LAMYA'S POEM FINDS HOPE AMONG THE RUINS


Only from the heart can you touch the sky.

--Rumi


A girl running through a field catching fireflies appears to be an innocent pastime. But when that open space sits among the ruins of war-torn Aleppo, Syria in 2016, already the viewer's heart races with fearful anticipation.


Though Lamya's Poem (2021) is an animated feature, its lyricism and pathos will touch any

compassionate human being. The story begins with the above moment then segues to the time of Jalāl ad-Dīn Mohammad Rūmī, a.k.a. the Persian poet, Rumi, during the early 13th century when Mongol marauders attack his homeland. The young writer, who composes magical verse symbolizing love, learns that the emotion can manifest in many forms.

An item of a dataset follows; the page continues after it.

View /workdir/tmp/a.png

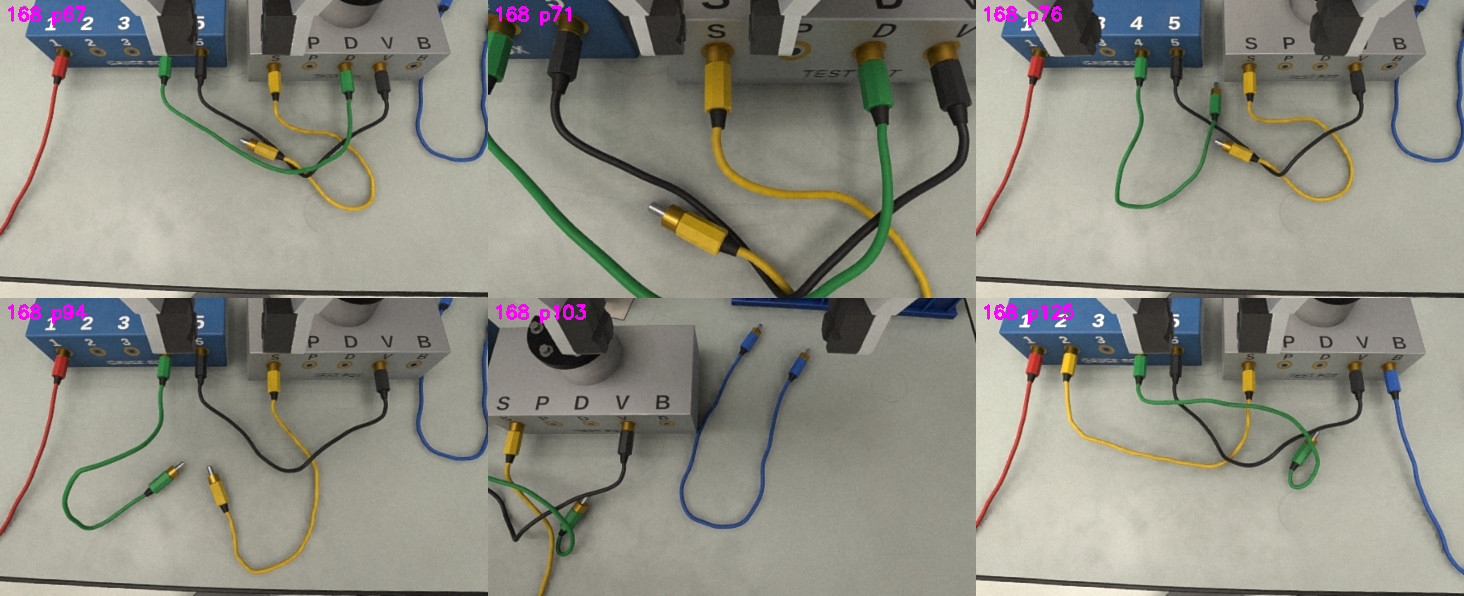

His modern counterpart, Lamya, an avid reader who's drawn to Rumi's book of poetry given to her by a beloved teacher, will discover her volume has its own magic: a talisman that gives the young girl strength, along with her faith, when she and her mother become separated as they attempt to flee Syria.


Lamya's Poem does not exploit the violence that ravished Aleppo during the war nor does it soften the impact. And through the use of a child's imagination--as Lamya envisions Rumi's verse stories, from red-eyed monsters to wind-swept deserts--along with Rumi's own experience centuries before when his faith and love are also tested--the imagery entwines to visually touch our fascination.


The animators use color sparingly, especially during the modern depiction, yet effectively. Soft palettes are juxtaposed to darker palettes, representing combatants as well as demons. Characters, though computer-animated, appear to be hand-drawn, created and delineated with such care.


Also, the talented voice actors, including Mena Massoud (Aladdin, 2019) and Millie Davis as the title character, refrain from emoting. In particular, many of the performers imbue the dialogue with tonal shades of anxiety and joy, heard too in Composer Christopher Willis's score.


Writer/Director Alexander Kronemer gives the audience much to absorb, although the stories are relatable to all ages. Besides this, he has depicted Persian and Syrian history, culture and war with great sensitivity.


To watch Lamya's Poem is to undergo a visual enlightenment about all forms of love.


Unrated, animated feature. Viewer discretion is advised for imperiled children, explosions, and frightening monsters. The one hour and twenty-nine minute running time may be too long for very young audiences. An American-Canadian production.


Available for virtual streaming October 1. Opening at the Vancouver International Film Festival (VIFF) on October 9th.